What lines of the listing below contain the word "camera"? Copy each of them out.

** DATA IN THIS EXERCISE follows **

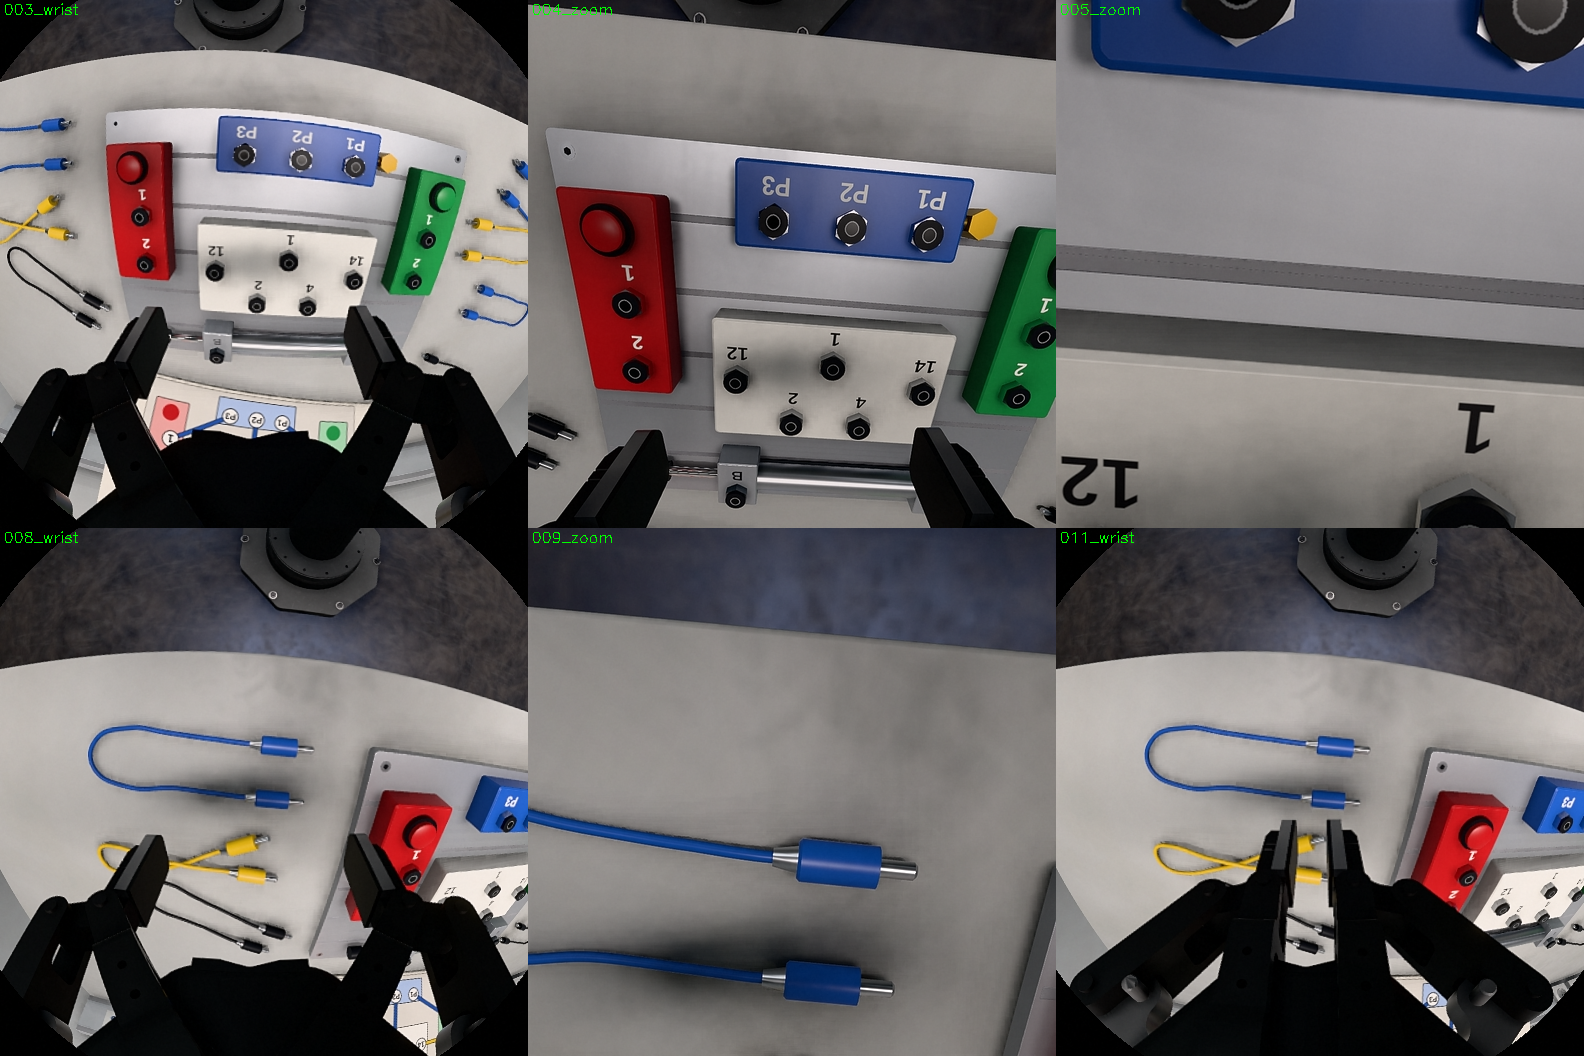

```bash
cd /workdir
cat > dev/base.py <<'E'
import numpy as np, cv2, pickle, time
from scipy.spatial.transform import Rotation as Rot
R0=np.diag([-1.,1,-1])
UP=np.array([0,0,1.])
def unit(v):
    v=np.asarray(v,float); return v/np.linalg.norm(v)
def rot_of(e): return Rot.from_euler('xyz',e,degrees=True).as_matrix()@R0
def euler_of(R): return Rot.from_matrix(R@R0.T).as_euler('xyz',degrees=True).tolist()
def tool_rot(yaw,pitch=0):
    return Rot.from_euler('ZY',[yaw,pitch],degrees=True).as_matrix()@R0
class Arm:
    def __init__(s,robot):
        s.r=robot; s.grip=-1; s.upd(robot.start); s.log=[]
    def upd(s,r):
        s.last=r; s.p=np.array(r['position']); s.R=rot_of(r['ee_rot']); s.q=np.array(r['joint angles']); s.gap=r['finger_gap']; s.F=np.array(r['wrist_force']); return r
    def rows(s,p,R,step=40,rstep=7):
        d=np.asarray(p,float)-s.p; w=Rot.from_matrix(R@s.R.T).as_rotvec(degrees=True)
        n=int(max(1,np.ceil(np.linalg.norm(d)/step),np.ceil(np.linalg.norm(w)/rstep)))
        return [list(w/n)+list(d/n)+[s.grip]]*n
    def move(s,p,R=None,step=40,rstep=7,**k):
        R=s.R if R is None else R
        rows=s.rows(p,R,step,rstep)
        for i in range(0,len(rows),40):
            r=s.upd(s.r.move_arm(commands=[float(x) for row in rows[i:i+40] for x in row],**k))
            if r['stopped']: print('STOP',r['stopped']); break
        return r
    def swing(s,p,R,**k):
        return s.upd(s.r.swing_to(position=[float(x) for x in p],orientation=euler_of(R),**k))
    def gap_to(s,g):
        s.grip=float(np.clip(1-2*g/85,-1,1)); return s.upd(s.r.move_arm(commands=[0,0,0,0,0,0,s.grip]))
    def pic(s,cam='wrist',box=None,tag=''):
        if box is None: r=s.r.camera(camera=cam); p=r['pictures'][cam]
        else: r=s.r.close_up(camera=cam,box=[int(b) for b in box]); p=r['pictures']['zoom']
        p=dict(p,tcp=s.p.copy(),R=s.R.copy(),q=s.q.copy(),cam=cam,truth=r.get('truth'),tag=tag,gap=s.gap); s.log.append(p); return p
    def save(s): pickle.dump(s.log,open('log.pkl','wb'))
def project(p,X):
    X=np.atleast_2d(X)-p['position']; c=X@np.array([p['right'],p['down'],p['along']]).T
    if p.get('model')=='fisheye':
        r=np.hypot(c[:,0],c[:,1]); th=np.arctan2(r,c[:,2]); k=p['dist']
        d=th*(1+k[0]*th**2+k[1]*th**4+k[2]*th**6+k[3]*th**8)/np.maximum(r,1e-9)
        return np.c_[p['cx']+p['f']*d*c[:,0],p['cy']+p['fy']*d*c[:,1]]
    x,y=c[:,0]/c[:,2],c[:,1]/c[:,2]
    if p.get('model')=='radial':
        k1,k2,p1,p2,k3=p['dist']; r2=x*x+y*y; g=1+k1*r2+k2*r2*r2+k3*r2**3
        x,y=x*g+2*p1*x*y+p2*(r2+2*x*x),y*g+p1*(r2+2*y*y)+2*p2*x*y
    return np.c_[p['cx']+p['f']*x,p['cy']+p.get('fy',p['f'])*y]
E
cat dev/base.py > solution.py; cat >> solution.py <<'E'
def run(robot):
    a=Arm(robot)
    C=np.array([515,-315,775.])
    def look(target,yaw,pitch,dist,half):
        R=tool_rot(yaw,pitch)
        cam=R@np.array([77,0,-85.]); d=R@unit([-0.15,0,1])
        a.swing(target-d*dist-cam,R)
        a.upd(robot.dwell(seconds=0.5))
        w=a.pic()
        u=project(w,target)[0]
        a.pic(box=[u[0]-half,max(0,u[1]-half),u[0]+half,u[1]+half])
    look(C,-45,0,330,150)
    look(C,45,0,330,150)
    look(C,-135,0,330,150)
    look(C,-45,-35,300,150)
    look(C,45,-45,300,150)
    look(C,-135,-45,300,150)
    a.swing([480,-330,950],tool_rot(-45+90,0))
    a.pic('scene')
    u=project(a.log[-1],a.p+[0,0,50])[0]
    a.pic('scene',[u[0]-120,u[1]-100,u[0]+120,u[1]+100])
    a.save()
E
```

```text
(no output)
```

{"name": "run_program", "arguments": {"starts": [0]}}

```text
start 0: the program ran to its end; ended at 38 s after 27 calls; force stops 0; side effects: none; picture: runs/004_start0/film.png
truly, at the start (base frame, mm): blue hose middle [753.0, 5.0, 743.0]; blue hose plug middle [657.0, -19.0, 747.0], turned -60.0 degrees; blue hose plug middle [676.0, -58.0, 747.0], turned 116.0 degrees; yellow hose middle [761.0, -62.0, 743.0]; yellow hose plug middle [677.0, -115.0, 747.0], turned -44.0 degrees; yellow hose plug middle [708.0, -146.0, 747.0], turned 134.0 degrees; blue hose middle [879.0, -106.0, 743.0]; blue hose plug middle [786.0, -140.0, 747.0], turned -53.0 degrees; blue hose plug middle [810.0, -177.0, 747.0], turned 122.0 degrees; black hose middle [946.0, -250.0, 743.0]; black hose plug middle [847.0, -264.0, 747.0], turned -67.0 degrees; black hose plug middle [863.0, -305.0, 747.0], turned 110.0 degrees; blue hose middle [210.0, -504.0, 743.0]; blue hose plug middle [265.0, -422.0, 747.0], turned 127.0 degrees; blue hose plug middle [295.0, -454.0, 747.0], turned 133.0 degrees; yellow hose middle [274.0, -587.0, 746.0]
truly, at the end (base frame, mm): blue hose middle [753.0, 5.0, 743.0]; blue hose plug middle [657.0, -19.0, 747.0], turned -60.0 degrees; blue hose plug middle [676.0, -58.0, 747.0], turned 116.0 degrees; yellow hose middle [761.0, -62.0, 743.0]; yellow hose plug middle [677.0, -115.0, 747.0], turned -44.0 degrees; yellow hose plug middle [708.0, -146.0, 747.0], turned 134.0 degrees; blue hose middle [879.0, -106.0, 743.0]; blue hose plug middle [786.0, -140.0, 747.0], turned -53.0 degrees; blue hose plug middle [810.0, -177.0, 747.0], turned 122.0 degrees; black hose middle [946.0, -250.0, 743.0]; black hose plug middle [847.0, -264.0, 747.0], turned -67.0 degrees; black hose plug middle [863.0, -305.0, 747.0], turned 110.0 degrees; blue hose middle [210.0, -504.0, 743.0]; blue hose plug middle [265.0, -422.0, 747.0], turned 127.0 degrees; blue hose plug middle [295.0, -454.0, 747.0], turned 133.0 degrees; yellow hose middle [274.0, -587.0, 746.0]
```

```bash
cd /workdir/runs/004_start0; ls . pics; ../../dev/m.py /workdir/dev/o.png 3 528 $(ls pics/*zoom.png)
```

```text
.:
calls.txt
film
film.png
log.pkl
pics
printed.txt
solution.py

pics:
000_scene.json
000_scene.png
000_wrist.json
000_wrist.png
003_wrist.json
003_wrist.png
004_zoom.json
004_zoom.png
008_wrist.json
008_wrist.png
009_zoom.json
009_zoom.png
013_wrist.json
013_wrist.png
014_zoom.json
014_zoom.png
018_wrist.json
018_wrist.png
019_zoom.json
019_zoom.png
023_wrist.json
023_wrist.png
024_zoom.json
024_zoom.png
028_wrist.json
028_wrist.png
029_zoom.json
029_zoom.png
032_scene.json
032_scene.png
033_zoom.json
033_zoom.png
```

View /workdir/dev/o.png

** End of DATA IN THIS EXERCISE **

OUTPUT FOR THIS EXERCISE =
        if box is None: r=s.r.camera(camera=cam); p=r['pictures'][cam]
        else: r=s.r.close_up(camera=cam,box=[int(b) for b in box]); p=r['pictures']['zoom']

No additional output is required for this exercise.